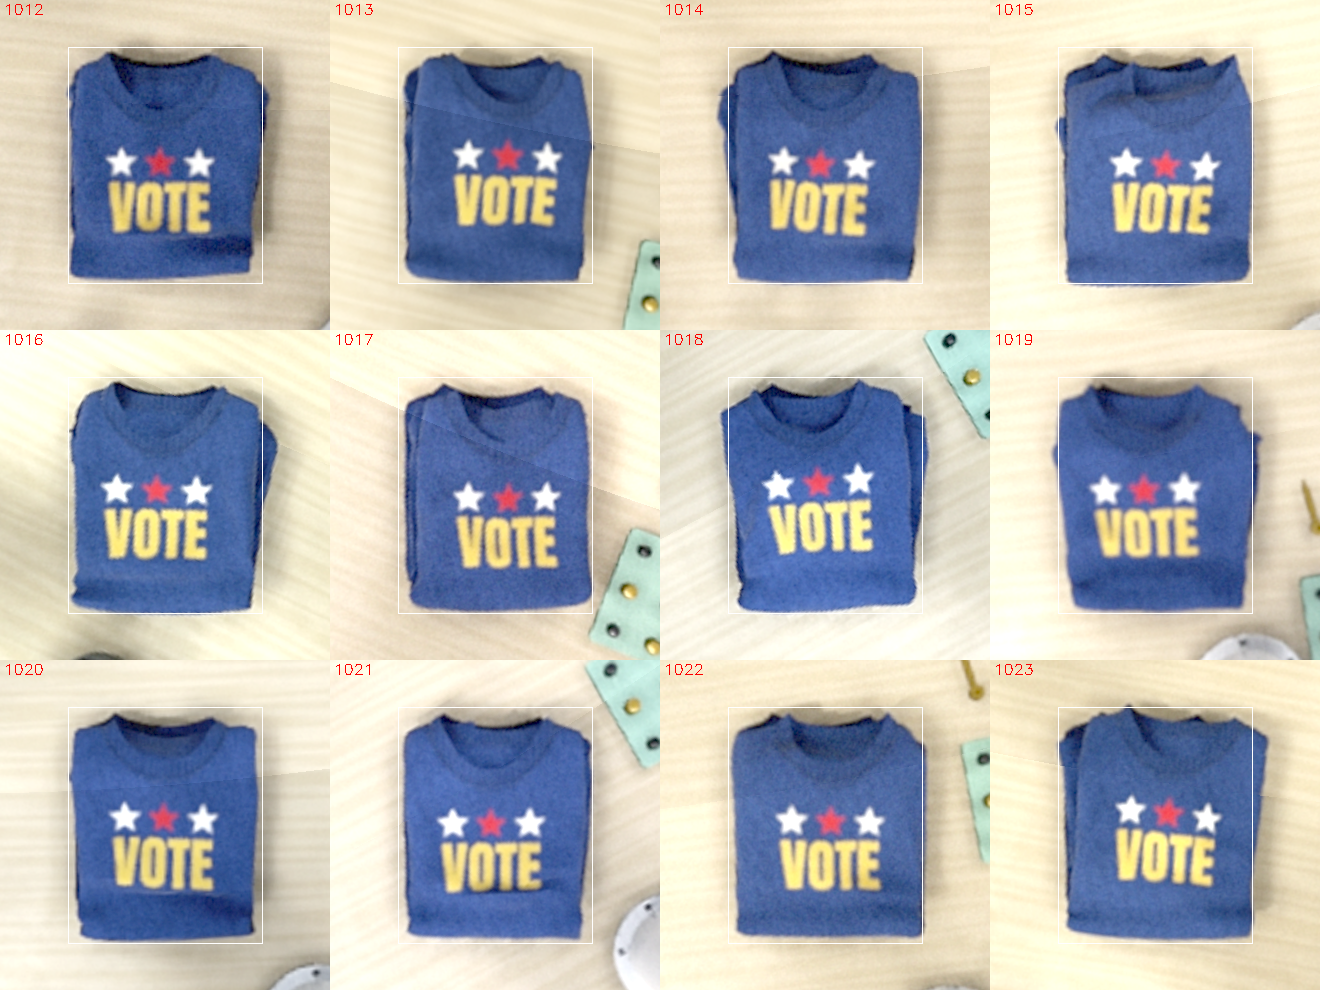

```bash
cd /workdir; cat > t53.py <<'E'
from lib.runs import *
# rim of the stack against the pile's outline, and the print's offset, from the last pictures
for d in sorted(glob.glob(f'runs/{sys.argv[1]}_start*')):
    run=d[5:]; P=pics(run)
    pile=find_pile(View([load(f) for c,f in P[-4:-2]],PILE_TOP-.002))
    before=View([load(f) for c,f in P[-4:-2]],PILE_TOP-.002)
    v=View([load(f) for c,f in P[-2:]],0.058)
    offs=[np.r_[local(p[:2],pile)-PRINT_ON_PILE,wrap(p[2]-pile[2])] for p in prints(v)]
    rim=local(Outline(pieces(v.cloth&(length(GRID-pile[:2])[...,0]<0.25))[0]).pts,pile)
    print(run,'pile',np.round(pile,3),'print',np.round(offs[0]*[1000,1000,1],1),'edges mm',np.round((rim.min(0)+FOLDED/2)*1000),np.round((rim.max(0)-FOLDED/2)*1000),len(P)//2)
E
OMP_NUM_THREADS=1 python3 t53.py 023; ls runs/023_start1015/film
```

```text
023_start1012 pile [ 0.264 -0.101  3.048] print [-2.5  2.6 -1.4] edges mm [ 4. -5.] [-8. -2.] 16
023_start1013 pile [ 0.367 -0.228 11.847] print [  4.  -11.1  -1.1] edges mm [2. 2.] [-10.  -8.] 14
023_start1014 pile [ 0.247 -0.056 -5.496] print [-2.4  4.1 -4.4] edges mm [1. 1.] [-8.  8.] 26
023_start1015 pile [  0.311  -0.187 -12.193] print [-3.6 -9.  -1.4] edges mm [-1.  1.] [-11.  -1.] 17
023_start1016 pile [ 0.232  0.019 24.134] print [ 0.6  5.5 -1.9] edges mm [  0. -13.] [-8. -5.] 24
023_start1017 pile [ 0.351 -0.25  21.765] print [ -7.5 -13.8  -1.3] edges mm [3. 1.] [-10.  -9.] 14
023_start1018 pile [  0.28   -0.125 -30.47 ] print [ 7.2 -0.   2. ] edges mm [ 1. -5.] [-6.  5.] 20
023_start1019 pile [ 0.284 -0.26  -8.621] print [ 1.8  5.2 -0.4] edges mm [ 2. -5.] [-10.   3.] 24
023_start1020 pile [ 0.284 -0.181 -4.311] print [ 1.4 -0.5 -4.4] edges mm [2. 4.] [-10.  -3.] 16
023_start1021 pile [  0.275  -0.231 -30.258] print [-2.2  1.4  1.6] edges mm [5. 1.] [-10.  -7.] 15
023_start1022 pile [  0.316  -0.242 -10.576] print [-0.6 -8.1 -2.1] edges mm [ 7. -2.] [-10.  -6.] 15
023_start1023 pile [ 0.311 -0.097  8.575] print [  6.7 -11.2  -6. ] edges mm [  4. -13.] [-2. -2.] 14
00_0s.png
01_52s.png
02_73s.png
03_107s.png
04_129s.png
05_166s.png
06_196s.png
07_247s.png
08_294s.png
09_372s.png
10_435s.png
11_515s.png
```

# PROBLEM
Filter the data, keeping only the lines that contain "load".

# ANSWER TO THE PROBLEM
    pile=find_pile(View([load(f) for c,f in P[-4:-2]],PILE_TOP-.002))
    before=View([load(f) for c,f in P[-4:-2]],PILE_TOP-.002)
    v=View([load(f) for c,f in P[-2:]],0.058)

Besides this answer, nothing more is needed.